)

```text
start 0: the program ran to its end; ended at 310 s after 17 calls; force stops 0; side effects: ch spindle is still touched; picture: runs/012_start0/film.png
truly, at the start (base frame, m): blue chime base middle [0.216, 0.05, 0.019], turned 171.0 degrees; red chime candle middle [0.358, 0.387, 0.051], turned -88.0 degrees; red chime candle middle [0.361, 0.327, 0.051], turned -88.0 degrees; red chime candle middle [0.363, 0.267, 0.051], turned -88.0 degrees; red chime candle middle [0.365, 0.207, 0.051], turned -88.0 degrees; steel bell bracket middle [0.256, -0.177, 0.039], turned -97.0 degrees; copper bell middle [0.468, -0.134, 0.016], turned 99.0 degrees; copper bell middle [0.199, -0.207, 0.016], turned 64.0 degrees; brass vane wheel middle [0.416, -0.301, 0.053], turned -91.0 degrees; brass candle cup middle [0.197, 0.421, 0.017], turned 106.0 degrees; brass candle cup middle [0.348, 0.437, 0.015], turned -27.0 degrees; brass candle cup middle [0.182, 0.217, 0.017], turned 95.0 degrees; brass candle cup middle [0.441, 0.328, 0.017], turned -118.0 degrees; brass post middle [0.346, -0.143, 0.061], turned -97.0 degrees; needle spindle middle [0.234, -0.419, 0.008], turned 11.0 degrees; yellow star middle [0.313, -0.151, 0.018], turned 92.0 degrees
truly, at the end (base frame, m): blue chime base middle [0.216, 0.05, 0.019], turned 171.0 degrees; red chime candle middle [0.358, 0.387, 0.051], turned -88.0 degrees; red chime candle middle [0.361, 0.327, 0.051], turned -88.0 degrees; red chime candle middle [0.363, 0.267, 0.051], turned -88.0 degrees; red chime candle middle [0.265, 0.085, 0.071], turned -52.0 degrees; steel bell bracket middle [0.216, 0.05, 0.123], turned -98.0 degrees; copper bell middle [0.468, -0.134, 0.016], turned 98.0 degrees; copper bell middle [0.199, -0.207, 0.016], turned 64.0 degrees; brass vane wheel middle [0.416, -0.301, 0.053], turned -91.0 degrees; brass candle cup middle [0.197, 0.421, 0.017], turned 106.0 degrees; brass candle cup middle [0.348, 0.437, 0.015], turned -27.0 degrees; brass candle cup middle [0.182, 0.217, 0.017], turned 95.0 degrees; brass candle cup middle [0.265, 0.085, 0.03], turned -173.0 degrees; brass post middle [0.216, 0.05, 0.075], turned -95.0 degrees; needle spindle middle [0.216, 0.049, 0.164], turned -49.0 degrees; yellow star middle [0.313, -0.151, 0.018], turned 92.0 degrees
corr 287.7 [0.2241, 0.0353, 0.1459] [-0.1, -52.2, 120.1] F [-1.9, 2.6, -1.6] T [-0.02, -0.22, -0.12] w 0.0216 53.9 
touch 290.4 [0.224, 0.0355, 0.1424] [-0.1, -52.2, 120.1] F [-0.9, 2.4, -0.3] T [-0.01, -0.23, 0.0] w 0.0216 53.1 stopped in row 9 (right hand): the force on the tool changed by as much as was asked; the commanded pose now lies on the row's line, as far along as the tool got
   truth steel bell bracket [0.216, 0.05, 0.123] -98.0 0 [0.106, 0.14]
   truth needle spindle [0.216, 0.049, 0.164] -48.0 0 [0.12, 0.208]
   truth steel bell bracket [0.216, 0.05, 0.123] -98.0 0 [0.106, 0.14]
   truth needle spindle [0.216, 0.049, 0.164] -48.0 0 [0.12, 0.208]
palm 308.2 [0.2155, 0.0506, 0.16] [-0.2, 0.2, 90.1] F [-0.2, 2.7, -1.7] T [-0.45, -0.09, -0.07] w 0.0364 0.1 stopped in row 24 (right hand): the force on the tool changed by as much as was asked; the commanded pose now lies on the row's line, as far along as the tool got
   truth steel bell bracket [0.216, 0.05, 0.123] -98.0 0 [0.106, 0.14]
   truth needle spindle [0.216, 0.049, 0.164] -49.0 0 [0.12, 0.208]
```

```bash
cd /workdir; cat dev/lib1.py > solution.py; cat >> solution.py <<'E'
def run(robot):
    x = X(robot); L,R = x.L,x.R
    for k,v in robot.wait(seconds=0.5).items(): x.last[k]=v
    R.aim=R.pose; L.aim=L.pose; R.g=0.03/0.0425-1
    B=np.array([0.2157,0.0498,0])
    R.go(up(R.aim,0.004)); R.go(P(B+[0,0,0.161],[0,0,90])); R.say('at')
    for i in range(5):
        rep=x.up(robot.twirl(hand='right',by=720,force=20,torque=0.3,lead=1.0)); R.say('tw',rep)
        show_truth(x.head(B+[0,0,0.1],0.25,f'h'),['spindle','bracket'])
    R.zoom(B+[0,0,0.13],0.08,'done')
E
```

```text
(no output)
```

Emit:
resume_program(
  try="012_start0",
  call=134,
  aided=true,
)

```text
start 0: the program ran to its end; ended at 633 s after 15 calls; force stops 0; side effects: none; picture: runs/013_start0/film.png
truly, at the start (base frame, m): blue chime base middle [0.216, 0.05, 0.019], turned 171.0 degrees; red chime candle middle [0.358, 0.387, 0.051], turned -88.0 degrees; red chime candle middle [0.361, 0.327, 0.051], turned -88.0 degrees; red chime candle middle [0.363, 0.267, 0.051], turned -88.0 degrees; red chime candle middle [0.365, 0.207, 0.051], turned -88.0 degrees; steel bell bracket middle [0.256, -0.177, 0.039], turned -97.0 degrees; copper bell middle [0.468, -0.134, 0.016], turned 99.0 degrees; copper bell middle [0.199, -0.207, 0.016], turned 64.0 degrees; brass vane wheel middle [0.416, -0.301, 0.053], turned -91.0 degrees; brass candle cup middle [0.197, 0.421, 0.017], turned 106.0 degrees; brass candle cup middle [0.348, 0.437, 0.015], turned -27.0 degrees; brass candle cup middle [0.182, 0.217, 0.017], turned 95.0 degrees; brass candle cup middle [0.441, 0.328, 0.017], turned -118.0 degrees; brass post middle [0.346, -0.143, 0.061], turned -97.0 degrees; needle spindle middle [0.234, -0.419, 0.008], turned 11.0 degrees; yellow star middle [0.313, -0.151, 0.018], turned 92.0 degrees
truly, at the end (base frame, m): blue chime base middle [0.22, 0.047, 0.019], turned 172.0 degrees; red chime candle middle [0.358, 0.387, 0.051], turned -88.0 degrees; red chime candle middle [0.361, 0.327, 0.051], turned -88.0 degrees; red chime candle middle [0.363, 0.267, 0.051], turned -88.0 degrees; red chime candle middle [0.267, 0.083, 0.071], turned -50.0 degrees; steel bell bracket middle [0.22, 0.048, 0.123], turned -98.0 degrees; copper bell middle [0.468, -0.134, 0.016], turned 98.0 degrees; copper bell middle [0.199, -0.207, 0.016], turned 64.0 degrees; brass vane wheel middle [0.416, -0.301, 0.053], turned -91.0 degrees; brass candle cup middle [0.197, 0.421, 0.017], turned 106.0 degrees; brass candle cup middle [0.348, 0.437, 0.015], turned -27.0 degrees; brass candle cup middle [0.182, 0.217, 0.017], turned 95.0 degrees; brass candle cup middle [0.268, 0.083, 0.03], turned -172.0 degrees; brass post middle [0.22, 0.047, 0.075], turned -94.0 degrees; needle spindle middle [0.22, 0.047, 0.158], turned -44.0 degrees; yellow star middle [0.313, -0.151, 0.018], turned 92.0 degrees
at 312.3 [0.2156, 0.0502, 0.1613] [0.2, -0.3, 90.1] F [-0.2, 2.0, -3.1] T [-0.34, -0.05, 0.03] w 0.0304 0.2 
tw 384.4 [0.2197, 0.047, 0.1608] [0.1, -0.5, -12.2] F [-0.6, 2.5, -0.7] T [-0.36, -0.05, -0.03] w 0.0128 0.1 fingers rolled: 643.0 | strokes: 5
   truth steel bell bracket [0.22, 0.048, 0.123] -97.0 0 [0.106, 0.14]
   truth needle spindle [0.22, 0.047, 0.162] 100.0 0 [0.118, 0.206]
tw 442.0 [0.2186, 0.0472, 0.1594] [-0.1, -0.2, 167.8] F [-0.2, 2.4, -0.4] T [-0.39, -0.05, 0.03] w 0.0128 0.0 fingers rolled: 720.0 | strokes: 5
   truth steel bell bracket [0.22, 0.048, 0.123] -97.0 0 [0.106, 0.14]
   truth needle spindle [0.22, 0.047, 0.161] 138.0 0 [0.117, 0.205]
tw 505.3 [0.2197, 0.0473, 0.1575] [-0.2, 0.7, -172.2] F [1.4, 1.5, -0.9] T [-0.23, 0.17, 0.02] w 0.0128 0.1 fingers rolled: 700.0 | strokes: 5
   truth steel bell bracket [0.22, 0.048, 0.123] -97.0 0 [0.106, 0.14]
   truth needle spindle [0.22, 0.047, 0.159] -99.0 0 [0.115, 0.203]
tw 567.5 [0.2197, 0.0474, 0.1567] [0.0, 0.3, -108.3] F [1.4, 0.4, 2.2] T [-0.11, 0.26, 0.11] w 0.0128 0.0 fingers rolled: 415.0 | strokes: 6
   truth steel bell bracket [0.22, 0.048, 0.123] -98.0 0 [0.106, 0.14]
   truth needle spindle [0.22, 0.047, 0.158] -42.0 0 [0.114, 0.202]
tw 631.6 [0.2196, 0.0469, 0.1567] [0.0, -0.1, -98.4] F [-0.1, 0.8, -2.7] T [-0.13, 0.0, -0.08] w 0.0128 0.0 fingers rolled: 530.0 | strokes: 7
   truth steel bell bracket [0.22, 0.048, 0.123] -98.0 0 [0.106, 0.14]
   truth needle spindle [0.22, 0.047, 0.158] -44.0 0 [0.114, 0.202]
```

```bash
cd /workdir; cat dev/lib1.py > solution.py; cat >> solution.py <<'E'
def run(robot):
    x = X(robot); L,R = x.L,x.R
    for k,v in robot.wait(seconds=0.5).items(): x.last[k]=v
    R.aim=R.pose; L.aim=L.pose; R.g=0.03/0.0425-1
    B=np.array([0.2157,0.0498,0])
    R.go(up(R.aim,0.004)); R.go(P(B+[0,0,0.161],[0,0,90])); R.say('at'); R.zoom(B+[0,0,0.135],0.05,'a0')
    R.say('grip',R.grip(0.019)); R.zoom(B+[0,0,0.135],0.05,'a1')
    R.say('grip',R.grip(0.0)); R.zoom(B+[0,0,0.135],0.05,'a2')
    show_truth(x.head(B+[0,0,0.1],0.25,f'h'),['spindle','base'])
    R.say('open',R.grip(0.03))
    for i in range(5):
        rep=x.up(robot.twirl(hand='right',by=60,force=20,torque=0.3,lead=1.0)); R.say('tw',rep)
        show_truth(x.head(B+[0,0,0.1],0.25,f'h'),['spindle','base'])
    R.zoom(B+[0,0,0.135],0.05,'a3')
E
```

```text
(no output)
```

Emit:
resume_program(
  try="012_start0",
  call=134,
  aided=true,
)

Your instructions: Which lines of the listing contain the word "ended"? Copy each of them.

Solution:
start 0: the program ran to its end; ended at 310 s after 17 calls; force stops 0; side effects: ch spindle is still touched; picture: runs/012_start0/film.png
start 0: the program ran to its end; ended at 633 s after 15 calls; force stops 0; side effects: none; picture: runs/013_start0/film.png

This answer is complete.